Craft-Beer: Mode oder vielfältige Handwerkskunst?

Bier mit Charakter

Ungefähr jedes dritte Bier weltweit wird von einem Konzern hergestellt. Da die Biergenießer Nordamerikas schon seit jeher von großen Brauereien beliefert wurden, schufen Hobbybrauer und Barbesitzer durch die „craft-brewing“-Szene ein Gegengewicht. Was ist das Besondere an Craft-Beer und wie entwickelt sich unsere Bierkultur?
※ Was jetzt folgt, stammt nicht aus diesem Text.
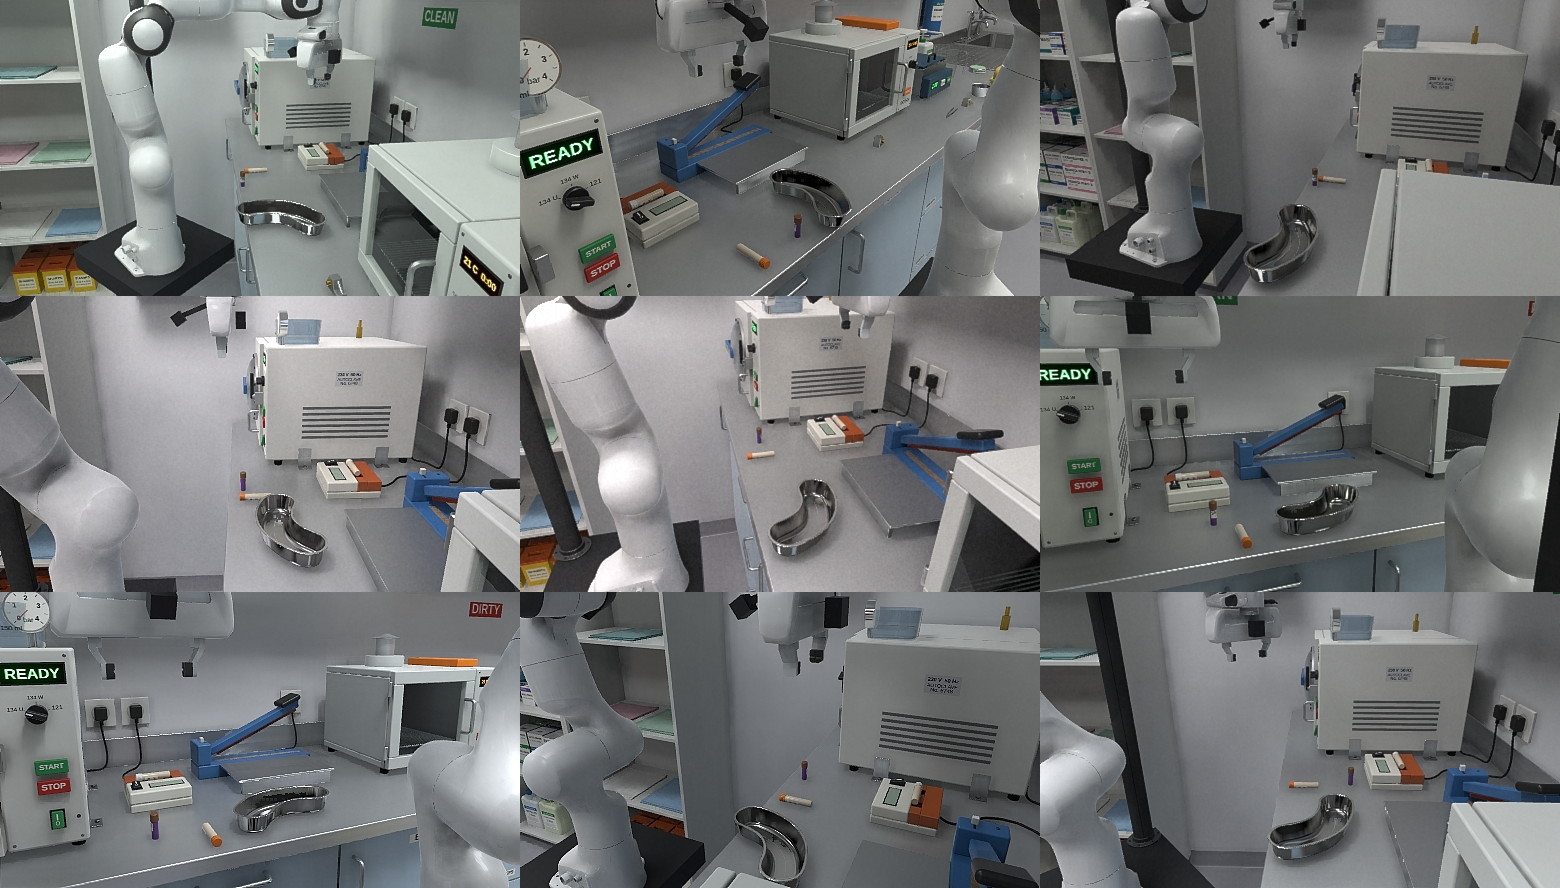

Craft-Beer: Handwerk statt Industrie

Im englischen Wort „craft“ steckt schon eine wichtige Eigenschaft, die das Craft-Beer zu etwas Besonderem macht: Die handwerkliche Arbeit. Damit ist bei dieser Biergattung die produzierte Menge von Anfang an limitiert. Während bei Großbrauereien zur Erhöhung des Ausstoßes die technischen Kapazitäten erweitert werden, wird hier Wert auf die traditionelle Herstellung gelegt. Selbstverständlich bedient man sich auch moderner technischer Hilfsmittel, der Braukessel muss nicht mit Kohle beheizt werden. Craft-Beer ist daher eine Gratwanderung und es finden sich auch Craft-Biere, die mit handwerklicher Herstellung wenig zu tun haben, denn manche Hersteller setzen die Produktion mit der Definition der Mikrobrauereien gleich, was ein Jahreserzeugnis von unter 200.000 Hektoliter bedeutet. Der Begriff „Garagenbier“, welcher abgeleitet ist von Kleinstproduzenten beim Wein (Garagenwein), passt von der Größe des Betriebes aus gesehen in den seltensten Fällen.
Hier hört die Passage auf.